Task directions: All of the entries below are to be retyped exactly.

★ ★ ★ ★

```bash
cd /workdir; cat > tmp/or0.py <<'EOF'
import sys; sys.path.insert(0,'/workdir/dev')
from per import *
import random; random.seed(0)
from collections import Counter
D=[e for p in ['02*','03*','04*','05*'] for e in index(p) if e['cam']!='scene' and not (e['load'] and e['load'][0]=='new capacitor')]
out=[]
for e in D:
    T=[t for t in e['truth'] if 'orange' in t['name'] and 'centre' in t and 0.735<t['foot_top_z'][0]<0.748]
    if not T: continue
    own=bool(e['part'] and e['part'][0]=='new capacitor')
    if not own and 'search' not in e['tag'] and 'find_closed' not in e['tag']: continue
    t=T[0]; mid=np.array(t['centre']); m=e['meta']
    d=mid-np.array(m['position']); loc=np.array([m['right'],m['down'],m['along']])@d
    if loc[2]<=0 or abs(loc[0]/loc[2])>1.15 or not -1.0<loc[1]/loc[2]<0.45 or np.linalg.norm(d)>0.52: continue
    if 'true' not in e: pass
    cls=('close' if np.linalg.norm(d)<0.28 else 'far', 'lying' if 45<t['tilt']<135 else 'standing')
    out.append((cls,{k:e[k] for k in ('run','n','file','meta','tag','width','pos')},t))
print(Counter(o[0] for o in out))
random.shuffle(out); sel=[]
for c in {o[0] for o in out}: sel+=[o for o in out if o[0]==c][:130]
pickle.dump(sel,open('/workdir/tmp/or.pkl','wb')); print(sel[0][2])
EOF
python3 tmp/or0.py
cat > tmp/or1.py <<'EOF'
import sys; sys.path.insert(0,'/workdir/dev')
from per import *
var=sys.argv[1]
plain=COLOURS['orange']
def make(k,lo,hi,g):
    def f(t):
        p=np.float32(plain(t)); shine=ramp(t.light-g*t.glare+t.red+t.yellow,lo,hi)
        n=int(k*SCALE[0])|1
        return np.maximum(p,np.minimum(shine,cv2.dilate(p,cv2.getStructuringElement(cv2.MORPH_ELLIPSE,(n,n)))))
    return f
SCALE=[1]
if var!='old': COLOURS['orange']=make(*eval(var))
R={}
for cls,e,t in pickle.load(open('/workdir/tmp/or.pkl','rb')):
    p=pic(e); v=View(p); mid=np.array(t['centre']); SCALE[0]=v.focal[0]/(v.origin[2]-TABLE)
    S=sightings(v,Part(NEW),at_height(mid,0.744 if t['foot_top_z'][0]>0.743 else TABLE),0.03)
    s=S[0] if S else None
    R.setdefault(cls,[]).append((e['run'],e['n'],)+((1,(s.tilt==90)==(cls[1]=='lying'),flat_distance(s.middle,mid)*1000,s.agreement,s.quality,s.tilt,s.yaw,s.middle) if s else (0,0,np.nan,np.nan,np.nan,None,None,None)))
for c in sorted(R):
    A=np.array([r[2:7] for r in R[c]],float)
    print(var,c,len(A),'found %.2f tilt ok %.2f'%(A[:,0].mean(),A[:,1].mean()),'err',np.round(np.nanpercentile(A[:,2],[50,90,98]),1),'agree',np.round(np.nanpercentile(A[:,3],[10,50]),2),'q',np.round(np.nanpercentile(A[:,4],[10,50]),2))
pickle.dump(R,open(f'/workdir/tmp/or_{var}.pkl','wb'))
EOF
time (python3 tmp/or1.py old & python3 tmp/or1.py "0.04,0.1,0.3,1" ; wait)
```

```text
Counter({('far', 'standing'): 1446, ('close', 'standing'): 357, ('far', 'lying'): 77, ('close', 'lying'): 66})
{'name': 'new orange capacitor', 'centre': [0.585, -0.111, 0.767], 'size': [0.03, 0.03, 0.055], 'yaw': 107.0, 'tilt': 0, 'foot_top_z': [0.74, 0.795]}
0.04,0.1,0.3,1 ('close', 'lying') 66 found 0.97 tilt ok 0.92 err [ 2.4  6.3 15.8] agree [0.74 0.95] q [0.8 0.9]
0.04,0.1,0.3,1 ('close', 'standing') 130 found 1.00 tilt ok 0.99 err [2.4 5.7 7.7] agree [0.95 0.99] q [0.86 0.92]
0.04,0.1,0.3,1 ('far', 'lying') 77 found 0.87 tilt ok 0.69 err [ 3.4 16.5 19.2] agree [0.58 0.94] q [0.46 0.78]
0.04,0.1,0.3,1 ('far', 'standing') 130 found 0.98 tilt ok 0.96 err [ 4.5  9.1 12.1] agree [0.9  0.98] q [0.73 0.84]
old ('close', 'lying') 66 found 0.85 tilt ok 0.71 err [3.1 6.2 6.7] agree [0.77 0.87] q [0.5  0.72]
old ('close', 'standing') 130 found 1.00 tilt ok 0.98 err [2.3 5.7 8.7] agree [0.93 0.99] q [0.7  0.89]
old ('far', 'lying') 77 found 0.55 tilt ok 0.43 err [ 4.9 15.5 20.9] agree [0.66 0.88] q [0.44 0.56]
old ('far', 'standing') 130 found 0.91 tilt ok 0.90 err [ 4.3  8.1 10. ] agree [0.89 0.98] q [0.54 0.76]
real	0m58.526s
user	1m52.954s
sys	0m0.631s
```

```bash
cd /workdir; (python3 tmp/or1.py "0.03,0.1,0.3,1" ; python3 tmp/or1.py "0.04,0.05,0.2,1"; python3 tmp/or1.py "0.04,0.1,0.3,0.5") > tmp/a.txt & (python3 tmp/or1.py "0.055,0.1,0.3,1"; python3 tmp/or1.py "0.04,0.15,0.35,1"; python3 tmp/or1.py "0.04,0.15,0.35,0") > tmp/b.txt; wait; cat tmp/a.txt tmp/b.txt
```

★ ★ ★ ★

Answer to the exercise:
```bash
cd /workdir; cat > tmp/or0.py <<'EOF'
import sys; sys.path.insert(0,'/workdir/dev')
from per import *
import random; random.seed(0)
from collections import Counter
D=[e for p in ['02*','03*','04*','05*'] for e in index(p) if e['cam']!='scene' and not (e['load'] and e['load'][0]=='new capacitor')]
out=[]
for e in D:
    T=[t for t in e['truth'] if 'orange' in t['name'] and 'centre' in t and 0.735<t['foot_top_z'][0]<0.748]
    if not T: continue
    own=bool(e['part'] and e['part'][0]=='new capacitor')
    if not own and 'search' not in e['tag'] and 'find_closed' not in e['tag']: continue
    t=T[0]; mid=np.array(t['centre']); m=e['meta']
    d=mid-np.array(m['position']); loc=np.array([m['right'],m['down'],m['along']])@d
    if loc[2]<=0 or abs(loc[0]/loc[2])>1.15 or not -1.0<loc[1]/loc[2]<0.45 or np.linalg.norm(d)>0.52: continue
    if 'true' not in e: pass
    cls=('close' if np.linalg.norm(d)<0.28 else 'far', 'lying' if 45<t['tilt']<135 else 'standing')
    out.append((cls,{k:e[k] for k in ('run','n','file','meta','tag','width','pos')},t))
print(Counter(o[0] for o in out))
random.shuffle(out); sel=[]
for c in {o[0] for o in out}: sel+=[o for o in out if o[0]==c][:130]
pickle.dump(sel,open('/workdir/tmp/or.pkl','wb')); print(sel[0][2])
EOF
python3 tmp/or0.py
cat > tmp/or1.py <<'EOF'
import sys; sys.path.insert(0,'/workdir/dev')
from per import *
var=sys.argv[1]
plain=COLOURS['orange']
def make(k,lo,hi,g):
    def f(t):
        p=np.float32(plain(t)); shine=ramp(t.light-g*t.glare+t.red+t.yellow,lo,hi)
        n=int(k*SCALE[0])|1
        return np.maximum(p,np.minimum(shine,cv2.dilate(p,cv2.getStructuringElement(cv2.MORPH_ELLIPSE,(n,n)))))
    return f
SCALE=[1]
if var!='old': COLOURS['orange']=make(*eval(var))
R={}
for cls,e,t in pickle.load(open('/workdir/tmp/or.pkl','rb')):
    p=pic(e); v=View(p); mid=np.array(t['centre']); SCALE[0]=v.focal[0]/(v.origin[2]-TABLE)
    S=sightings(v,Part(NEW),at_height(mid,0.744 if t['foot_top_z'][0]>0.743 else TABLE),0.03)
    s=S[0] if S else None
    R.setdefault(cls,[]).append((e['run'],e['n'],)+((1,(s.tilt==90)==(cls[1]=='lying'),flat_distance(s.middle,mid)*1000,s.agreement,s.quality,s.tilt,s.yaw,s.middle) if s else (0,0,np.nan,np.nan,np.nan,None,None,None)))
for c in sorted(R):
    A=np.array([r[2:7] for r in R[c]],float)
    print(var,c,len(A),'found %.2f tilt ok %.2f'%(A[:,0].mean(),A[:,1].mean()),'err',np.round(np.nanpercentile(A[:,2],[50,90,98]),1),'agree',np.round(np.nanpercentile(A[:,3],[10,50]),2),'q',np.round(np.nanpercentile(A[:,4],[10,50]),2))
pickle.dump(R,open(f'/workdir/tmp/or_{var}.pkl','wb'))
EOF
time (python3 tmp/or1.py old & python3 tmp/or1.py "0.04,0.1,0.3,1" ; wait)
```

```text
Counter({('far', 'standing'): 1446, ('close', 'standing'): 357, ('far', 'lying'): 77, ('close', 'lying'): 66})
{'name': 'new orange capacitor', 'centre': [0.585, -0.111, 0.767], 'size': [0.03, 0.03, 0.055], 'yaw': 107.0, 'tilt': 0, 'foot_top_z': [0.74, 0.795]}
0.04,0.1,0.3,1 ('close', 'lying') 66 found 0.97 tilt ok 0.92 err [ 2.4  6.3 15.8] agree [0.74 0.95] q [0.8 0.9]
0.04,0.1,0.3,1 ('close', 'standing') 130 found 1.00 tilt ok 0.99 err [2.4 5.7 7.7] agree [0.95 0.99] q [0.86 0.92]
0.04,0.1,0.3,1 ('far', 'lying') 77 found 0.87 tilt ok 0.69 err [ 3.4 16.5 19.2] agree [0.58 0.94] q [0.46 0.78]
0.04,0.1,0.3,1 ('far', 'standing') 130 found 0.98 tilt ok 0.96 err [ 4.5  9.1 12.1] agree [0.9  0.98] q [0.73 0.84]
old ('close', 'lying') 66 found 0.85 tilt ok 0.71 err [3.1 6.2 6.7] agree [0.77 0.87] q [0.5  0.72]
old ('close', 'standing') 130 found 1.00 tilt ok 0.98 err [2.3 5.7 8.7] agree [0.93 0.99] q [0.7  0.89]
old ('far', 'lying') 77 found 0.55 tilt ok 0.43 err [ 4.9 15.5 20.9] agree [0.66 0.88] q [0.44 0.56]
old ('far', 'standing') 130 found 0.91 tilt ok 0.90 err [ 4.3  8.1 10. ] agree [0.89 0.98] q [0.54 0.76]
real	0m58.526s
user	1m52.954s
sys	0m0.631s
```

```bash
cd /workdir; (python3 tmp/or1.py "0.03,0.1,0.3,1" ; python3 tmp/or1.py "0.04,0.05,0.2,1"; python3 tmp/or1.py "0.04,0.1,0.3,0.5") > tmp/a.txt & (python3 tmp/or1.py "0.055,0.1,0.3,1"; python3 tmp/or1.py "0.04,0.15,0.35,1"; python3 tmp/or1.py "0.04,0.15,0.35,0") > tmp/b.txt; wait; cat tmp/a.txt tmp/b.txt
```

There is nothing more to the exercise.